【スーパーショートシリーズ 3】流行りモノ
私は水月稚奈。大阪でモデルをやっている。
大阪の女子高生の間でも、私の人気は絶大だ。
「あ、ワッカーや!!」
女子高生の間ではワッカーというニックネームで親しまれている。
そんな私は大の流行好き。私が取り入れた流行を、大阪の女子高生たちは真似をする。
言ってみれば、私は女子高生にとっての流行の発信源。
流行りものは、私が全て発信しているといっても過言ではない。
チーズケーキのPAULO、ニーハイのブーツ、ショーパン………全て私が取り入れた流行だ。それらが今や大阪の女の子たちに大人気となっている。
私には親しい歌手がいる。北田ゆかちゃんという、ギター弾き語りのシンガーソングライターだ。

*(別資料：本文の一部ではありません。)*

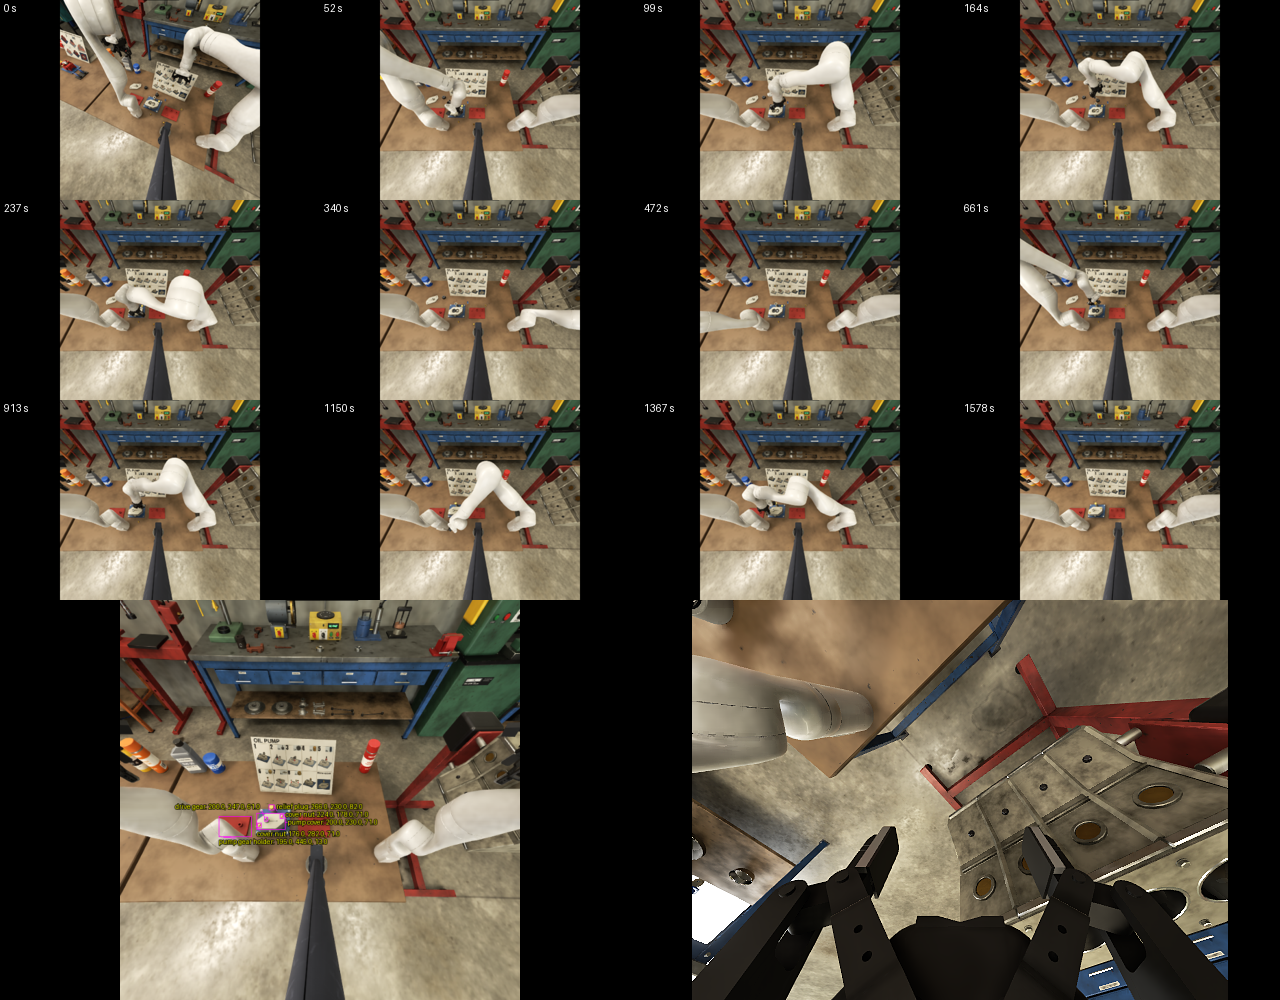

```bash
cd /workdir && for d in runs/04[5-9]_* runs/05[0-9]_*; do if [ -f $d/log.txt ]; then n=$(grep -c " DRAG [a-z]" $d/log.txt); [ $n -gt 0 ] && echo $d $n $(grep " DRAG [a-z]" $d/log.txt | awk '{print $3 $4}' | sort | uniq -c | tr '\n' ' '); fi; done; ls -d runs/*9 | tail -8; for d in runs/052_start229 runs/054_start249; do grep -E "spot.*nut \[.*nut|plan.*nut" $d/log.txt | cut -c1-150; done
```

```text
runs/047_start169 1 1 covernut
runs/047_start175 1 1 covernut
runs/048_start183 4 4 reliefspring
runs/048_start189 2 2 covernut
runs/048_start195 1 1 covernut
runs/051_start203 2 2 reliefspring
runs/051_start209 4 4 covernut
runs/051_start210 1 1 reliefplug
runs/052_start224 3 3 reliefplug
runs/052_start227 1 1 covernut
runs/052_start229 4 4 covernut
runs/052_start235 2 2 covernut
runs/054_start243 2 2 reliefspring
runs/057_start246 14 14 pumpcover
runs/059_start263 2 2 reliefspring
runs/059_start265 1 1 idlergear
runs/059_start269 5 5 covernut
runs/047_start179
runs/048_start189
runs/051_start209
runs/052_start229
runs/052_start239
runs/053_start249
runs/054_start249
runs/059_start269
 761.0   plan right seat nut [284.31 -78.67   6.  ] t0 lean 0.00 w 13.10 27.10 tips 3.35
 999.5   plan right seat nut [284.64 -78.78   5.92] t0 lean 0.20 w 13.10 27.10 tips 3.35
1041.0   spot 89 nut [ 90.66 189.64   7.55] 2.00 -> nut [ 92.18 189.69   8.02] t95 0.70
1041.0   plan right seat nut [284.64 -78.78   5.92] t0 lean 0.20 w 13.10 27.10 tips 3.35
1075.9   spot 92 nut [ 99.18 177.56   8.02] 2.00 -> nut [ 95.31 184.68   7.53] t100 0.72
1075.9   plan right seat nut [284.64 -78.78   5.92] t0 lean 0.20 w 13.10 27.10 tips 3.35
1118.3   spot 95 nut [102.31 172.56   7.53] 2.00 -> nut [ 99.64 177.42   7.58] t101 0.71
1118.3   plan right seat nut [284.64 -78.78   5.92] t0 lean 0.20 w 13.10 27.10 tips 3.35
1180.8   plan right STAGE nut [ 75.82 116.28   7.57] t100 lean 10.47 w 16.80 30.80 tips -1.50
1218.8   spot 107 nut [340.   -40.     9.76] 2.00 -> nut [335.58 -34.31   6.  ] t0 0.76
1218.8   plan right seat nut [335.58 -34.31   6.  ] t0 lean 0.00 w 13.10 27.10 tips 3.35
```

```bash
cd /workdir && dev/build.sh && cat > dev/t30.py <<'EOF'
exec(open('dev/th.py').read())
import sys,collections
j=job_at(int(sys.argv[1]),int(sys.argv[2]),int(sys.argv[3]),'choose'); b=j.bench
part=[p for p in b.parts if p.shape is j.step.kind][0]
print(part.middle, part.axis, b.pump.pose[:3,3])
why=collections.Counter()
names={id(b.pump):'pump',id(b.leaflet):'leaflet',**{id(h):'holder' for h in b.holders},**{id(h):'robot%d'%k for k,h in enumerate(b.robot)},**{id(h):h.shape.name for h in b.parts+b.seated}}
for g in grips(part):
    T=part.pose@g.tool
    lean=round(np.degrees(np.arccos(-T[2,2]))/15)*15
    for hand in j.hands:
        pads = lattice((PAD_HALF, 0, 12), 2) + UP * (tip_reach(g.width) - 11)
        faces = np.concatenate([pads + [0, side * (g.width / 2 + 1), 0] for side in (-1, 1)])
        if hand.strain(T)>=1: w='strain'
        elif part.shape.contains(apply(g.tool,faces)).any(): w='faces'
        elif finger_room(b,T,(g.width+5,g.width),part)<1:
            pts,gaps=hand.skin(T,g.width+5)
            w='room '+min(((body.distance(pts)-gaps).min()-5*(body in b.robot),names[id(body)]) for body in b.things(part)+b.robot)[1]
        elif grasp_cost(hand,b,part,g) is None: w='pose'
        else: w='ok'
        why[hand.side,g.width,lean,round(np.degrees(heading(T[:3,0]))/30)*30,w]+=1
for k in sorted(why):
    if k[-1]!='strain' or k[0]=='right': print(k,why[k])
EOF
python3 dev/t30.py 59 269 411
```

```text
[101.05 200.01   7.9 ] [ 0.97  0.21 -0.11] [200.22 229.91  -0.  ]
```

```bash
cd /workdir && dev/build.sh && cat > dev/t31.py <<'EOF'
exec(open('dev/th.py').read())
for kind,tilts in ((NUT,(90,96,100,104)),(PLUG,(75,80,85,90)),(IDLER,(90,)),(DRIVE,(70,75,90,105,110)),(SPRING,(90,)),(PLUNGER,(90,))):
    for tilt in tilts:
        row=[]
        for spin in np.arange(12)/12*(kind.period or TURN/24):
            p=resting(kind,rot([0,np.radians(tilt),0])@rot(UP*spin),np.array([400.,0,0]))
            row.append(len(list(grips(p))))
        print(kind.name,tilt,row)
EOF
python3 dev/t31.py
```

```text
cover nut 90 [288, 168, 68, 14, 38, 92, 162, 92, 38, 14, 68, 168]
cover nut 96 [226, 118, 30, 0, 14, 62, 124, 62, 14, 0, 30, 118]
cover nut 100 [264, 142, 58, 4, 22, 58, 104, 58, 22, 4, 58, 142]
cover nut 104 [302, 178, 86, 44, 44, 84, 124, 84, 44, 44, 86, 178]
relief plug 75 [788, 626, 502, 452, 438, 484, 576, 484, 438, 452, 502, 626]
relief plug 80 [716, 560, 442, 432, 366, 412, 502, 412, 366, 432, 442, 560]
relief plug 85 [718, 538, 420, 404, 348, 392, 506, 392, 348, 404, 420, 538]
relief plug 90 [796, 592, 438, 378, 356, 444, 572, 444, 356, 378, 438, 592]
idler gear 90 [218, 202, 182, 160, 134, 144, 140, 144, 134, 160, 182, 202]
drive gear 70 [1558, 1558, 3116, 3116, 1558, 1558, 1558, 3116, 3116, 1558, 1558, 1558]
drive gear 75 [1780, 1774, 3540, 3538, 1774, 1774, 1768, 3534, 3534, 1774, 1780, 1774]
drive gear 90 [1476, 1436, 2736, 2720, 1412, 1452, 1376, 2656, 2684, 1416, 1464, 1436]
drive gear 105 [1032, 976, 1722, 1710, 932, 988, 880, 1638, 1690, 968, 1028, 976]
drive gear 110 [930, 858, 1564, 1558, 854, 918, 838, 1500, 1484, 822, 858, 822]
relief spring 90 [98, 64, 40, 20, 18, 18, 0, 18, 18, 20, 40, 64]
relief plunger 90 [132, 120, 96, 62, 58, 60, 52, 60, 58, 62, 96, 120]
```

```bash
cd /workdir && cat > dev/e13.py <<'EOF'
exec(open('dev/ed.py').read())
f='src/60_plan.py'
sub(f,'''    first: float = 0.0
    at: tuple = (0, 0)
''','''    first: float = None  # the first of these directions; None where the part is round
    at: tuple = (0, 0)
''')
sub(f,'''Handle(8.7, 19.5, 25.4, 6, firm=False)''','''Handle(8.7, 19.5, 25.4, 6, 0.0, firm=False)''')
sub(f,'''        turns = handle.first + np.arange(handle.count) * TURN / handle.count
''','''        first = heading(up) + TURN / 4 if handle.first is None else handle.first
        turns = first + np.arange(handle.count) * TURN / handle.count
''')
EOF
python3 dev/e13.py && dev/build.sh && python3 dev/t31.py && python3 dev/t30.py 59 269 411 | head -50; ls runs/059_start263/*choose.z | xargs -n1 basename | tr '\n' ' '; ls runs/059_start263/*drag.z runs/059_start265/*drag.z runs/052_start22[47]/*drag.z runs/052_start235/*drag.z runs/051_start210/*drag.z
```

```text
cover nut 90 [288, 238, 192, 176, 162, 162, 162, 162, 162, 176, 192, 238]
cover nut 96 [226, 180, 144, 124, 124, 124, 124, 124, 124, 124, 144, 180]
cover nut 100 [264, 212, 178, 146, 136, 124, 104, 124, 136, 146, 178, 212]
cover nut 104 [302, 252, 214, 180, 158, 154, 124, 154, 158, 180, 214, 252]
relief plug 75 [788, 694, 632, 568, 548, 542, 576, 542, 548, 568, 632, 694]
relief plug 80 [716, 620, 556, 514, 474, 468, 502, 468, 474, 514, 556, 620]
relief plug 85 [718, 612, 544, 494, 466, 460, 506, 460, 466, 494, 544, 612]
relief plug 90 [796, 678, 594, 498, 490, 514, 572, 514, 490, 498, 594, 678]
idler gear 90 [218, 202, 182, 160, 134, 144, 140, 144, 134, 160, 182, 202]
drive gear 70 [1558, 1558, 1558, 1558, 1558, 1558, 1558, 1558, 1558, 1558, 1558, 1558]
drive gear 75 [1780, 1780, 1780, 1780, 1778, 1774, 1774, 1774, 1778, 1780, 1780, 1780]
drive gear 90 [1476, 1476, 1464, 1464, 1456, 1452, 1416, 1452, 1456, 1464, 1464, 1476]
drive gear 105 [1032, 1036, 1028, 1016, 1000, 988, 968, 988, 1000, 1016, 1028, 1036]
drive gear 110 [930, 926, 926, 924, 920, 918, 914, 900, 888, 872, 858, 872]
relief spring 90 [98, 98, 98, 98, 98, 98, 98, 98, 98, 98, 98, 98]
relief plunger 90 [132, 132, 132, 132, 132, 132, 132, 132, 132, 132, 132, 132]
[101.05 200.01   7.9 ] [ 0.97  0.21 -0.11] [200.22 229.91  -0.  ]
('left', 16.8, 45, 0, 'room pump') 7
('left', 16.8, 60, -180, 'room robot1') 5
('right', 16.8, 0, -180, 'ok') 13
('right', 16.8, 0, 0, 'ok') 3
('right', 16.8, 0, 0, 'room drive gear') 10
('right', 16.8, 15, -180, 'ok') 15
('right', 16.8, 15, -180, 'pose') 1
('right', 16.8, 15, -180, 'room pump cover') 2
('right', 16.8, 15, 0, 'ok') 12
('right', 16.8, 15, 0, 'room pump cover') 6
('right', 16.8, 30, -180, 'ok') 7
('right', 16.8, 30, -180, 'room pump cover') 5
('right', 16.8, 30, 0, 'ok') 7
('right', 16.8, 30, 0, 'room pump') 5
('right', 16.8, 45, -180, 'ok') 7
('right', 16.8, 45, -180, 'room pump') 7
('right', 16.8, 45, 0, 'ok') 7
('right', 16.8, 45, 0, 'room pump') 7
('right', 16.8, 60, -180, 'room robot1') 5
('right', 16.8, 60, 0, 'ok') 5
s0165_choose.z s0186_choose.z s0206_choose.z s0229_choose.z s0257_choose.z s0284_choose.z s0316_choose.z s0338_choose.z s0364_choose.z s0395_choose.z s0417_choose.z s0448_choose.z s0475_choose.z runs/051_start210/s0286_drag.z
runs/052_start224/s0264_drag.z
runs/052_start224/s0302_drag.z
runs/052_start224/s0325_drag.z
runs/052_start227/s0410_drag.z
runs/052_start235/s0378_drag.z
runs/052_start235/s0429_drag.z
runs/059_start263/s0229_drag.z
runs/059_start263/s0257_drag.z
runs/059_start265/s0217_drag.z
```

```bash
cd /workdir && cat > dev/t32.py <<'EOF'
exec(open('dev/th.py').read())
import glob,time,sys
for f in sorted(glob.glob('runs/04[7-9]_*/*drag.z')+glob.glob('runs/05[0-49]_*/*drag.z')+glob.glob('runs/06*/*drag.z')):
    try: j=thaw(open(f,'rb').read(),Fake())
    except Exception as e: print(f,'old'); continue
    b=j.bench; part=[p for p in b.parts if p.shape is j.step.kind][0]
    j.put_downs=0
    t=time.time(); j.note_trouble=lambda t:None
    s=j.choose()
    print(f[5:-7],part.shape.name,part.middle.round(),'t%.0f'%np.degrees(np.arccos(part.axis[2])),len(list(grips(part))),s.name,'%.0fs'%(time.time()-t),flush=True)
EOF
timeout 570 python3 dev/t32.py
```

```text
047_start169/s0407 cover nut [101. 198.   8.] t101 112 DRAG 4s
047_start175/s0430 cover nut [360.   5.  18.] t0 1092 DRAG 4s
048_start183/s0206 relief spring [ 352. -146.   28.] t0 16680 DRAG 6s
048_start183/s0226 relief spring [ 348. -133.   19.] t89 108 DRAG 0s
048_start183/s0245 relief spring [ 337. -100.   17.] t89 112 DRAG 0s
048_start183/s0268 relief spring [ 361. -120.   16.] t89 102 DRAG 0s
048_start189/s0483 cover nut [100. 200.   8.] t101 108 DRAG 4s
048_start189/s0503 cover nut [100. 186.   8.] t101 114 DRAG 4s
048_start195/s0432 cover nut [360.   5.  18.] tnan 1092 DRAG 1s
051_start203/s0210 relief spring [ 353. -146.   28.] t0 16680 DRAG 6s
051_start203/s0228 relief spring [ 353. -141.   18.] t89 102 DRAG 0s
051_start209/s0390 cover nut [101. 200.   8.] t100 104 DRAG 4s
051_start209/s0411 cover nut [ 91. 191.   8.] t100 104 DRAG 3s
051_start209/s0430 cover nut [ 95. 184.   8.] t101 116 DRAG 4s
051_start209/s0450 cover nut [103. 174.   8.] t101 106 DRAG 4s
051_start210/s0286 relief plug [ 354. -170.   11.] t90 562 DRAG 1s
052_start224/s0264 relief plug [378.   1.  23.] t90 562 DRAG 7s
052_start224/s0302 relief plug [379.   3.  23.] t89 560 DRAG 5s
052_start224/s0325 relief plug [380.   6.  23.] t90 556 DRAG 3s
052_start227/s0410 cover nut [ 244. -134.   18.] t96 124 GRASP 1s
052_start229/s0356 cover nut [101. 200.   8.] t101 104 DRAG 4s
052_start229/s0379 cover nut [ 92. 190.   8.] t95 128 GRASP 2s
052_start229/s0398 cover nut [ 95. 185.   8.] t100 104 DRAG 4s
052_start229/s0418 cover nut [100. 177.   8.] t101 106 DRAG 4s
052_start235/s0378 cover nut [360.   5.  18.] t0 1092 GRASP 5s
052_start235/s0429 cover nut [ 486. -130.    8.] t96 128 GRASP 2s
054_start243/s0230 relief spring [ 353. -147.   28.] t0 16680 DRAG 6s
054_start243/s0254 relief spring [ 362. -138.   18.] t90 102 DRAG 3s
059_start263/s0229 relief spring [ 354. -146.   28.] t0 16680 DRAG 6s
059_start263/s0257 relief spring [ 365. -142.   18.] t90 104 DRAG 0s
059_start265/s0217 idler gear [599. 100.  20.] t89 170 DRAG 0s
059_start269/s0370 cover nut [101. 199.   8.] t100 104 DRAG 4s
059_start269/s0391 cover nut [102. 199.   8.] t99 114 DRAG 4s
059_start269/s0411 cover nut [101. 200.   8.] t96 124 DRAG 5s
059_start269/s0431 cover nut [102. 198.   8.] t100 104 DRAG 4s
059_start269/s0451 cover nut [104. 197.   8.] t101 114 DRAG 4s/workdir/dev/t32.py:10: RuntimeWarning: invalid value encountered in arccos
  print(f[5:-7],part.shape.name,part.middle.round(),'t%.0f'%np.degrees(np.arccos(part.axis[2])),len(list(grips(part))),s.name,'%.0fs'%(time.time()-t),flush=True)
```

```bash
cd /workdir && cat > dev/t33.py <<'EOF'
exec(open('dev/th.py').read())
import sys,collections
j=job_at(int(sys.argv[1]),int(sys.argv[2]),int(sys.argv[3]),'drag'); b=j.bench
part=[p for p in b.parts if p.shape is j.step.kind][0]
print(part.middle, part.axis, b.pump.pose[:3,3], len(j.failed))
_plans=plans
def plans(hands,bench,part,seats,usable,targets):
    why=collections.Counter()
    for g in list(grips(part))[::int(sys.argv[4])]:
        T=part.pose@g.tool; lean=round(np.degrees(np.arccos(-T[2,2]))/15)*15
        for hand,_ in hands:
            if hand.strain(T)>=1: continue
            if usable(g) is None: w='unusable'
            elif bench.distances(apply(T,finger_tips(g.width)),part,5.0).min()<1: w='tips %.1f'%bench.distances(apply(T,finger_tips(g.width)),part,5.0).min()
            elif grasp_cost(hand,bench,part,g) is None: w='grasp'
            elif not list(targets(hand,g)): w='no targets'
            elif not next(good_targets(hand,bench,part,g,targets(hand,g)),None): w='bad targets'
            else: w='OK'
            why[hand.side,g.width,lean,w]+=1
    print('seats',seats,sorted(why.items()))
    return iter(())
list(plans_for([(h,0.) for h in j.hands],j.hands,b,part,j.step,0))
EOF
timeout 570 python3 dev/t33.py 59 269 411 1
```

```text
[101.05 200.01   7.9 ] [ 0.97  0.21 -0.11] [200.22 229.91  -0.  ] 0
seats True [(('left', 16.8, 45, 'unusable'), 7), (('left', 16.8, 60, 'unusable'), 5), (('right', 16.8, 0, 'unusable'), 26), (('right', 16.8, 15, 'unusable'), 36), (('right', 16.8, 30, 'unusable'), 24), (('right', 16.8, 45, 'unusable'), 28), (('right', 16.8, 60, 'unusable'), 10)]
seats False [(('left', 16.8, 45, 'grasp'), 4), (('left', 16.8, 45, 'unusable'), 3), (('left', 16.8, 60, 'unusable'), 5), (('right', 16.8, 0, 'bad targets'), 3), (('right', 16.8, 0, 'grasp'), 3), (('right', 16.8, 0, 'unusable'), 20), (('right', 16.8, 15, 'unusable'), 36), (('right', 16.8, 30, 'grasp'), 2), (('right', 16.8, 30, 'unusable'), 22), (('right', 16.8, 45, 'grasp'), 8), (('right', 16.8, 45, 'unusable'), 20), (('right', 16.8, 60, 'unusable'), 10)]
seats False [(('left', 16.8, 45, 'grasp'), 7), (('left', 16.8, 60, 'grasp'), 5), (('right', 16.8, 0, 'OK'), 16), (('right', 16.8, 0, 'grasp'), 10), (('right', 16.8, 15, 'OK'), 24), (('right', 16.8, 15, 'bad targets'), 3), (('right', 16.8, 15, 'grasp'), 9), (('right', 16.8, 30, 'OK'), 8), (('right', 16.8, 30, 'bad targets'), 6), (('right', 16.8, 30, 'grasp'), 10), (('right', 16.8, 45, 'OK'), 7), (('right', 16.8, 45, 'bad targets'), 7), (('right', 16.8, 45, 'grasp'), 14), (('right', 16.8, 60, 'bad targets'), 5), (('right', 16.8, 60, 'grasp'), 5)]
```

この歌手のことをツイートすると、瞬く間に路上ライブの客足が上昇したらしい。
「ワッカー、ほんまにおおきにな!うちがメジャーデビューしたら、CD真っ先にワッカーにプレゼントしたるで!」
ゆかちゃんも今や大阪の女子高生たちの間で知らない人はいない。
やはり今の時代、Twitterの影響力は絶大だ。
Twitterで何でも簡単に流行を発信することができる。私はその影響力に助けられて、モデルの仕事も増えていき、日夜寝る時間も取れないほど大忙しだった。
ある冬の12月。私は体調を崩した。
熱を計ってみると、39.5℃の高熱だった。
これはヤバい!私はすぐに近所の病院でお医者さんに診てもらった。
「インフルエンザですねー。1週間は外出禁止です!………最近、流行ってますからねー。」
まさか、流行好きの私が、あろうことか病気の流行まで取り入れることになろうとは。
私は家に帰って、こうツイートした。
―――インフルエンザになりました。流行ってるから、みんな注意してね
私は女子高生から、お見舞いのリプが来てくれることを期待した。しかし、期待は大きく裏切られた。
―――へ~!今度の流行はインフルエンザかぁ。
―――ワッカーがなってるんだから、私もなってみたい!
―――さすが、流行のカリスマ!インフルエンザまで取り入れちゃうなんて、ステキ!
お見舞いリプなど皆無だった。
むしろ、流行に敏感な私が、今流行っているインフルエンザをも取り入れたことに、女子高生からは狂喜乱舞のリプで埋め尽くされた。
この炎上は1ヶ月以上も続き、大阪の街から女子高生の姿がしばらく見られなかった。インフルエンザで大阪のほとんどの高校が学級閉鎖になったからだ。
そして私はその炎上の責任を取り、モデルを辞めることを余儀なくされた。
今は人里離れた山あいの村で、実家の韮農家を手伝っている。